There are two problems with the current EU referendum.

 

Why this referendum was a bad idea

The first problem comes from there never having been a need – in an objective sense – for this EU referendum.

By “objective” I mean that there was no external reason – such as a new EU treaty or similar proposal – for a referendum to take place in June 2016.

As such, it can be described an objectively pointless referendum.

(The practical reason for this objective was, of course, political: it was a quick fix by the prime minister to a political problem caused by his own party and the (then) rise of UKIP.  And in launching this needless and divisive referendum campaign as a quick political fix, David Cameron showed all the political judgement of Cersei Lannister.)

This referendum is also not legally binding.  It is advisory.  There is no legal obligation on the government to do anything in response.  The all-important notification under Article 50 is in the gift of the government, and the government can make that notification at a time of its choosing, or never at all.

It is therefore an objectively pointless referendum with no direct legal consequences.  Twice as pointless, in a way, if a thing can logically be as twice as pointless.

And so, as the referendum was about no proposal in particular, the campaigns became about everything and nothing.   There was never any real focus.   And without focus, the campaigns became strident and unpleasant.

This leads us, like Prufrock, to an overwhelming question.

This is a referendum without any objective reason or focus, such as a new EU treaty or other proposal.

It is not legally binding.

So: why?

 

Why referendums are generally a bad idea

The second problem is about referendums in general.

When you have a parliamentary system, you either take the parliamentary system seriously or you don’t.

And having referendums means you are not taking a parliamentary system seriously.
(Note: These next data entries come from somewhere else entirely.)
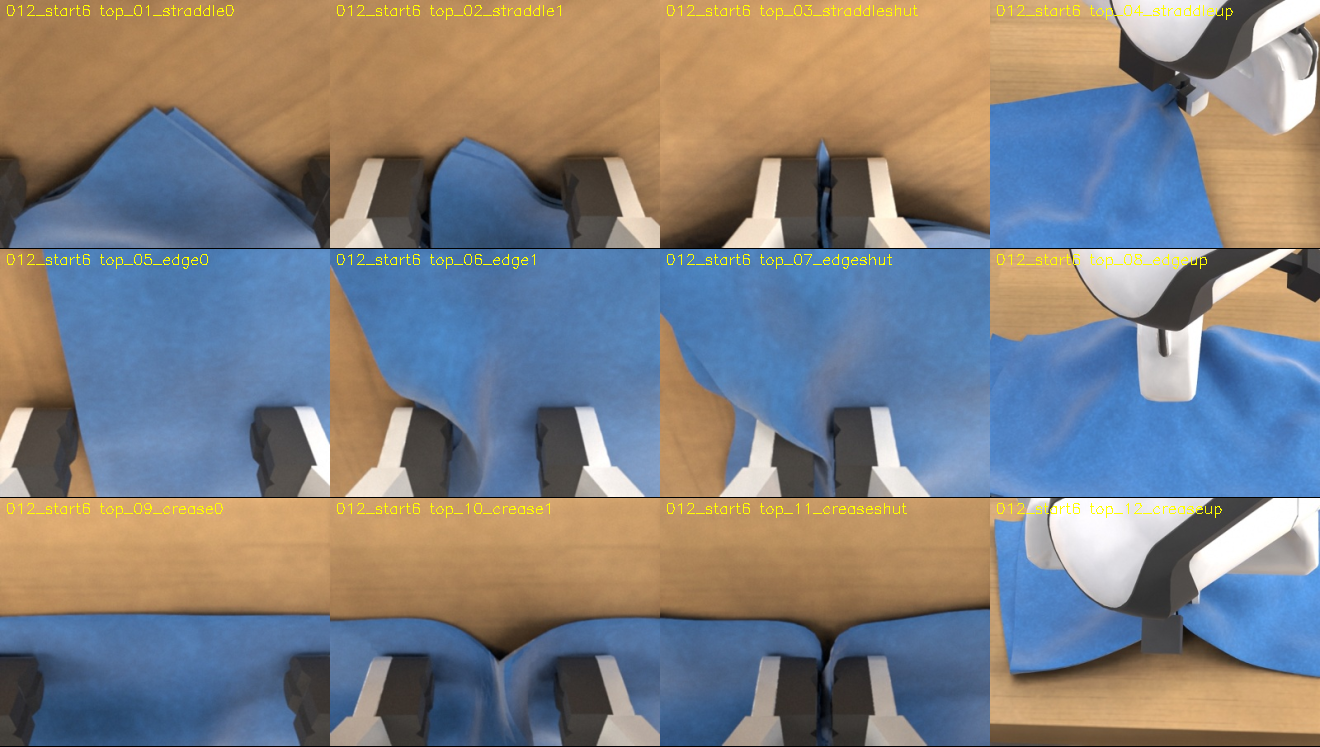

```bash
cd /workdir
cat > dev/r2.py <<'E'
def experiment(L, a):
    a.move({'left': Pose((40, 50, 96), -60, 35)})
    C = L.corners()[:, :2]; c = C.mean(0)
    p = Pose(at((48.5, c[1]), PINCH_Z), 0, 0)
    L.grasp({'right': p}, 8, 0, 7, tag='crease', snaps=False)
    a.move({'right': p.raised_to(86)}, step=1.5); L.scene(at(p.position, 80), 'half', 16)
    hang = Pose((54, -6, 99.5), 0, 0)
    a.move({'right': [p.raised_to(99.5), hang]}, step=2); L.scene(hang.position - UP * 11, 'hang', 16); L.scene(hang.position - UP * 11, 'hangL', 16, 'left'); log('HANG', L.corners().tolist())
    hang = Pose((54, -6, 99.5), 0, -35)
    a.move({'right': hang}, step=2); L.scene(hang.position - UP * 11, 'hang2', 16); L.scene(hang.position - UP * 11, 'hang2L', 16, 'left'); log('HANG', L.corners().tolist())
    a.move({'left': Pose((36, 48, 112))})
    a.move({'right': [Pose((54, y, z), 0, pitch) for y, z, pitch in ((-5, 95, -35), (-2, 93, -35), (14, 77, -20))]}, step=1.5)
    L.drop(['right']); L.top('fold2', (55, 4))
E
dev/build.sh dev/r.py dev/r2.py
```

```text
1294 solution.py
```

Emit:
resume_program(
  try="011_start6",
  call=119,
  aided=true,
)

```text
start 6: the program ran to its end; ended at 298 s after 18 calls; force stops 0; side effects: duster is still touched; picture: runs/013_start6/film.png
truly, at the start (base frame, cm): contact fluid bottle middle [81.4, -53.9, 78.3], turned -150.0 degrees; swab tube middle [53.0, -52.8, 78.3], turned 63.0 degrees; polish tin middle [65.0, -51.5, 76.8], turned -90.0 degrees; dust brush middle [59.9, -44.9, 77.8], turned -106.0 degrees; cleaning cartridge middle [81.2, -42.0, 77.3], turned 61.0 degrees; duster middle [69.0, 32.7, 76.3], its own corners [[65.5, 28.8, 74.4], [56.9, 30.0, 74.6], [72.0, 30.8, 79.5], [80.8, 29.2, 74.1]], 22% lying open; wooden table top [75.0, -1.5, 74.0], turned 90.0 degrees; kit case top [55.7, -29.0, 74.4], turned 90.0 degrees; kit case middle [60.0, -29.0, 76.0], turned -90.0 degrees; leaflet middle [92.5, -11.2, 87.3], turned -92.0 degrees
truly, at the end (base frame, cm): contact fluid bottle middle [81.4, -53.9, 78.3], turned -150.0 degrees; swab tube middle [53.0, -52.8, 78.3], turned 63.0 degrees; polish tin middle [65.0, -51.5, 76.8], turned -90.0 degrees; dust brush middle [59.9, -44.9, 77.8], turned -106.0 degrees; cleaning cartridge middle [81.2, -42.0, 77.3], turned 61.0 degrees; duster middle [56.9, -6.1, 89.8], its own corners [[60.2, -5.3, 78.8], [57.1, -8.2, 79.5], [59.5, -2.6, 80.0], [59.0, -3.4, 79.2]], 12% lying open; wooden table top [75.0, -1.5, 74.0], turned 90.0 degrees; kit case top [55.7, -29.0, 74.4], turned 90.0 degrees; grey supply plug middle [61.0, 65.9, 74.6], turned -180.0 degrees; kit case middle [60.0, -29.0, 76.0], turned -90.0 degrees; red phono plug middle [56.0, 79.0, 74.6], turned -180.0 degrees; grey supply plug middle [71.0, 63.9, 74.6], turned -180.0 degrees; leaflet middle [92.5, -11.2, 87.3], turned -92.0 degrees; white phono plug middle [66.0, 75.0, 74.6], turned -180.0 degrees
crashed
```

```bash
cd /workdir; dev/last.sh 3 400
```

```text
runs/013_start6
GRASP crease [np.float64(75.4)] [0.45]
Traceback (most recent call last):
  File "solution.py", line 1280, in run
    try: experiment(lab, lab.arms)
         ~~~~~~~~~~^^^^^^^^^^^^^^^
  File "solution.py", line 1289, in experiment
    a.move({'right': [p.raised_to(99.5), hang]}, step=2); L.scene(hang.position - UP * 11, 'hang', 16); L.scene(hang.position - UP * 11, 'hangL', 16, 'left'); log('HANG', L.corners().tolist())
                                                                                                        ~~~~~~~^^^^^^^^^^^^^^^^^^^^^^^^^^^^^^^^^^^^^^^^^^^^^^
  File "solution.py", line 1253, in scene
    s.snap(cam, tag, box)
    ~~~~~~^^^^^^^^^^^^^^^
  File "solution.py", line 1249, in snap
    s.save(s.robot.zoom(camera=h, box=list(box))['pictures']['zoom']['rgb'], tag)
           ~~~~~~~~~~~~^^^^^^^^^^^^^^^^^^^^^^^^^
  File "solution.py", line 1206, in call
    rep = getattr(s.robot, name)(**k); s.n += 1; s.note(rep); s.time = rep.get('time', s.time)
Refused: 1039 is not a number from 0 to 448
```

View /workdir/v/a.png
And if the supposed reason for the referendum is to protect parliamentary democracy, this does not even make any sense.  You cannot sensibly protect parliamentary democracy by the extra-parliamentary means of a referendum.  It is an absurdity, if you think about it.

Referendums are rare in UK political history. Before 1975, there had been none at all.
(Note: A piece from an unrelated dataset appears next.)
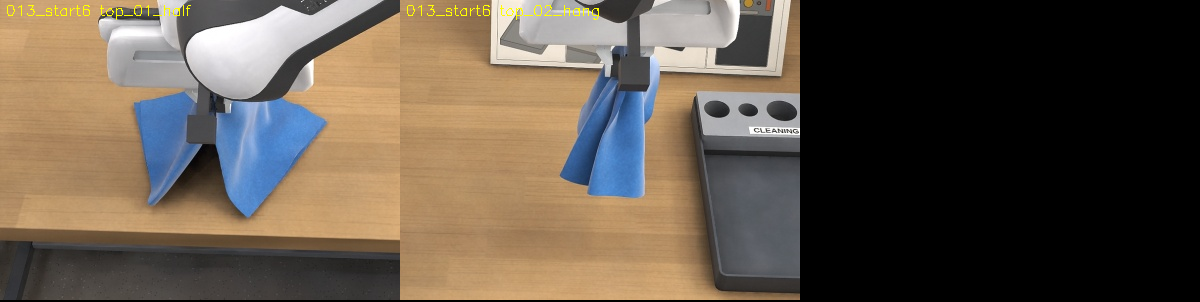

Issues as fundamental as making war and peace, decolonisation, the welfare state, the abolition of capital punishment, the legalization of homosexuality – huge issues, time after time – were all dealt with without a referendum.

Even fundamental constitutional issues before 1975 were dealt with without referendums – such as royal abdications, measures limiting the powers of the Crown and the Lords, and all the extensions of the franchise.

There is, of course, one good counter-argument: see Scotland and devolution, and the Good Friday Agreement.  The referendums on these certainly dealt with fundamental constitutional issues – but, unlike this EU referendum – there were concrete, discrete proposals put before the voters to vote on.

 

Not again?

Let’s not have a referendum again, on anything, unless (a) it is a fundamental constitutional issue and (b) there is an actual proposal for fundamental change for people to consider and to vote on.

Ongoing UK membership after 40-odd years of one international organization when there is not any proposed significant change in the offing does not meet these criteria. (A vote on the Maastricht or Lisbon treaties may have done, but certainly not this June 2016 one.)

A referendum should never be a casual fix to a party political problem.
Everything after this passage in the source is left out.